Le droit du travail, plus on en parle moins on en a

S'il est possible à un non spécialiste de parler du travail (alors qu’une quasi hystérie collective semble s'être emparée du pays et qu'un million d' « experts » a signé une pétition sur Internet) il serait peut-être intéressant de se poser quelques minutes et de réfléchir à ce qu'est devenu aujourd'hui le travail en France, intégrer que ce travail en 2016 n'est nécessairement plus le même qu'en 1960 ou qu’en 1848 et que l'intelligence des hommes (depuis des millénaires) a consisté à s'adapter à leur environnement (climatique, social ou économique).

Première "vérité" : le code du travail n'est pas le code de tous les travailleurs, ceux qui sont indépendants ou fonctionnaires ne dépendent pas du code du travail (qu'on devrait donc appeler Code des travailleurs salariés du secteur privé).

Si l’on veut une véritable justice sociale en France il faudrait abolir les statuts dérogatoires au droit du travail et commencer par celui de la fonction publique.

Un seul statut professionnel avec les mêmes droits et devoirs pour tous ceux en âge de travailler devrait satisfaire ce besoin d'égalité qui parcoure notre pays.

Seconde « vérité » : Le droit du travail va bien au-delà du code du travail il s’agit d’un écosystème qui depuis l’école jusqu’à la fin de la vie devrait favoriser l’activité de production plutôt que celle de consommation (y compris de vacances ou de loisirs formatés).

Depuis les années 70 le travail a malheureusement perdu une grande partie de sa valeur dans notre pays. Non pas que nombre de Français ne travaillent pas courageusement aujourd’hui mais qu’à force de lois et règlementations encadrant, limitant ou contraignant le travail (sa durée, sa réalisation, ses possibilités) le travail est devenu tout à la fois contraint, précaire et difficile à déployer (prétendre que les 35 h permettent de mieux organiser l’activité est une hérésie).

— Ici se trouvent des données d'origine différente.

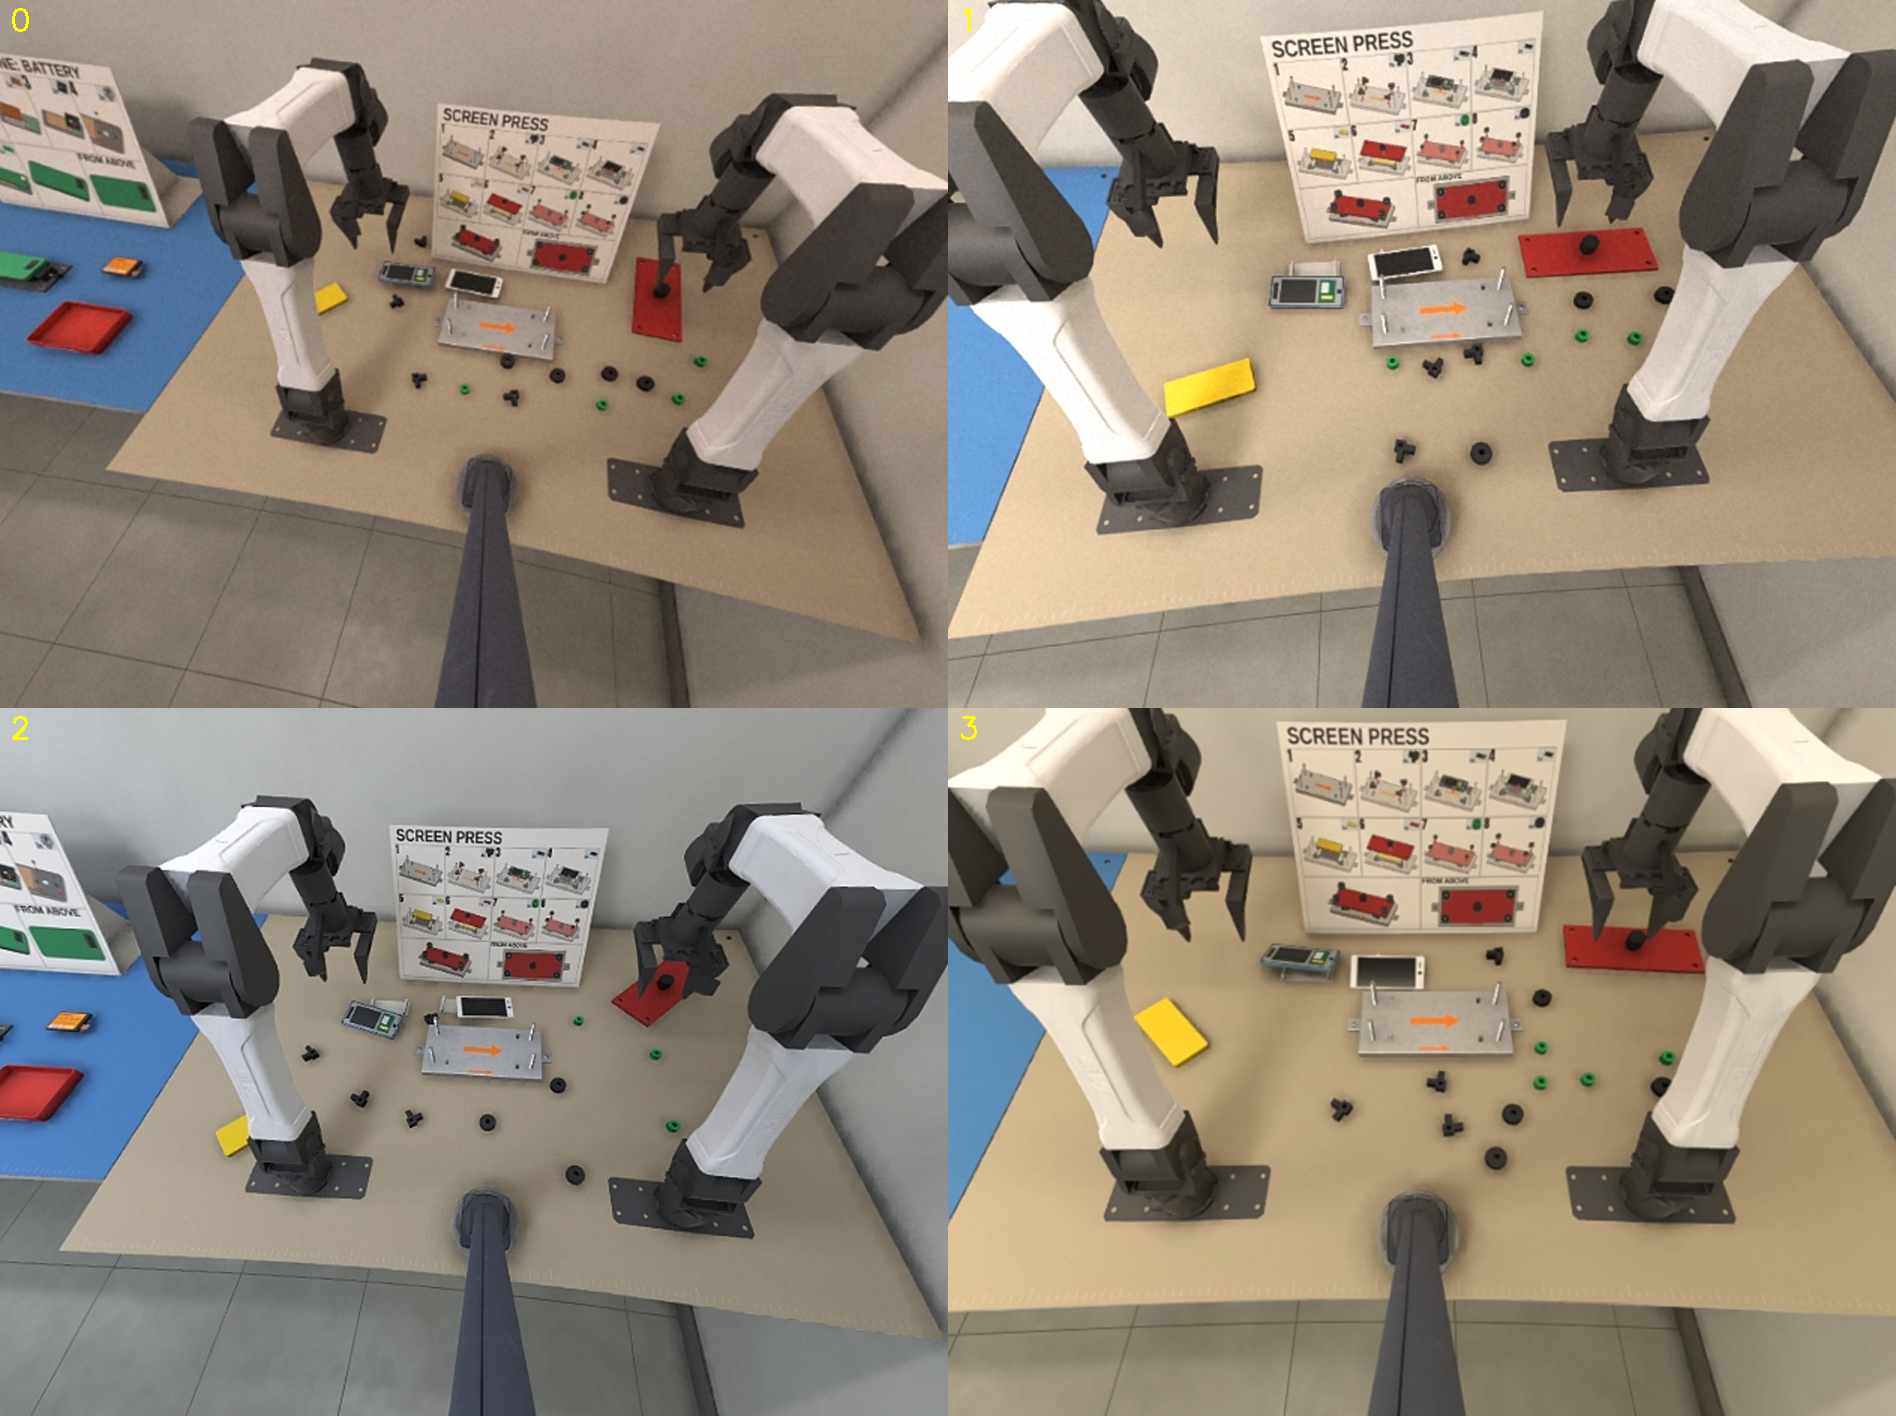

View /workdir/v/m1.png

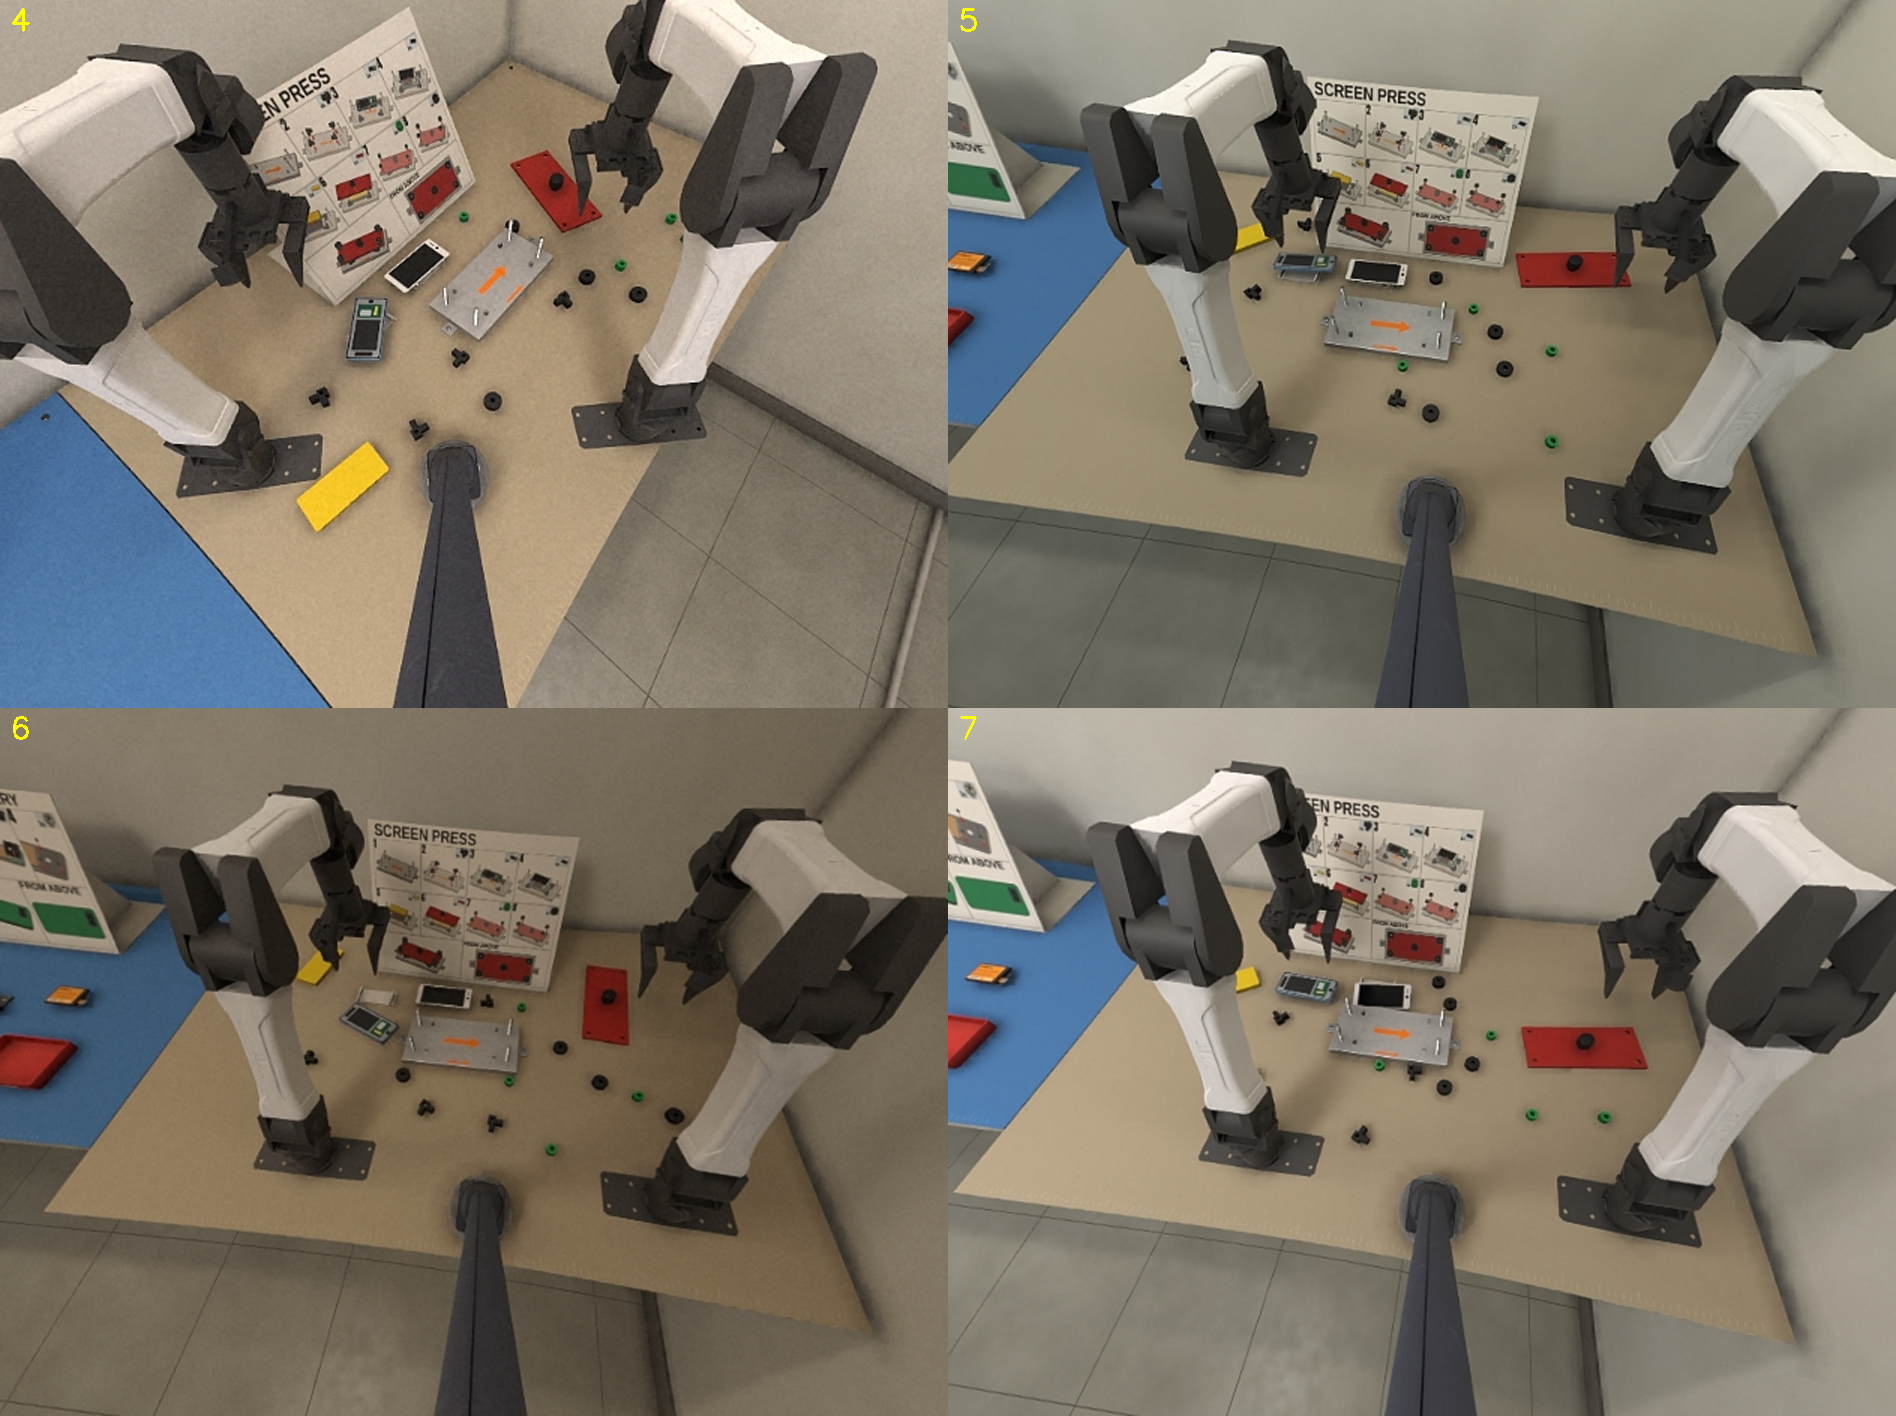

Les Français vont donc devoir opérer un choix clair entre loisirs et travail, comprendre qu’à force de le réduire et de le règlementer dans tous ses aspects (les chambres d'allaitement que doit mettre à disposition encore aujourd'hui l'employeur !) il a peut-être perdu de sa force, de sa légitimité et parfois même de son intérêt (les Français seraient les travailleurs les plus démotivés du monde).

Le travail est devenu problématique, une sorte d’option dans notre pays : « je travaille si je veux, quand je veux et si toutes les conditions sont remplies ».

Les Français hésitent aujourd’hui face au travail. Ils ont majoritairement conscience que sans travail ils ne pourraient pas vivre (car quand on ne travaille pas soi-même ce sont d’autres qui travaillent pour soi, y compris des petites mains exploitées à l’autre bout du monde) mais ils ont cru aussi que moins ils travailleraient plus ils pourraient se réaliser.

 Troisième « vérité » : le travail est devenu fragile et fugace aujourd’hui. Dans une planète surpeuplée (1 milliard d’habitants en 1800, de 8 à 10 milliards en 2050) il n’y aura sans doute pas de travail pour tout le monde à l’avenir (20 % des humains pourraient travailler selon certaines études).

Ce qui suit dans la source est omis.